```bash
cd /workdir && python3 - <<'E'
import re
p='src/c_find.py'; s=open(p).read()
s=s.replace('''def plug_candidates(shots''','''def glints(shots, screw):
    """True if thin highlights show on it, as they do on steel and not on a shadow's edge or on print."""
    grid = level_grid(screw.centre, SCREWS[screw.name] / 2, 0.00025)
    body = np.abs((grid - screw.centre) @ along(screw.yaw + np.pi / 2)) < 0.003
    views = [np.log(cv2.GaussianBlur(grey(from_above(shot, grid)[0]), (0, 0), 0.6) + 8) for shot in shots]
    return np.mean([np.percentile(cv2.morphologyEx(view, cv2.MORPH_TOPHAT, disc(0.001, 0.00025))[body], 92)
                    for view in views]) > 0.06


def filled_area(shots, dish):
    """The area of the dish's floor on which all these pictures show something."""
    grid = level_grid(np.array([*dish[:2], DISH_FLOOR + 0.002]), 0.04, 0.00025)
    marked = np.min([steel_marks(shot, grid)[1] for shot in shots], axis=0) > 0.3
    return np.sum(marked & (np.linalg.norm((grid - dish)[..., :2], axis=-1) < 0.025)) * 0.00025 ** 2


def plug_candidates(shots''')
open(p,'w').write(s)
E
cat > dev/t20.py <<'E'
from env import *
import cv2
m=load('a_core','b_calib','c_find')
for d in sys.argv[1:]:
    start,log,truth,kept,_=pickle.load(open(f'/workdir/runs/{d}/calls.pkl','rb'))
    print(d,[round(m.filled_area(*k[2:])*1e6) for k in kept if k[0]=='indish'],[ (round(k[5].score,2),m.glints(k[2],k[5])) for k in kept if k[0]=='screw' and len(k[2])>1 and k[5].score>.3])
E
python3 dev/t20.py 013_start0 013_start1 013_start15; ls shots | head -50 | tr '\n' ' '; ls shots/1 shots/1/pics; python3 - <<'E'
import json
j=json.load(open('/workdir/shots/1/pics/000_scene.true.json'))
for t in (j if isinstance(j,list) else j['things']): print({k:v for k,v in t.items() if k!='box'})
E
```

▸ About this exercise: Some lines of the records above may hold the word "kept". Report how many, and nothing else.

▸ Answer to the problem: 2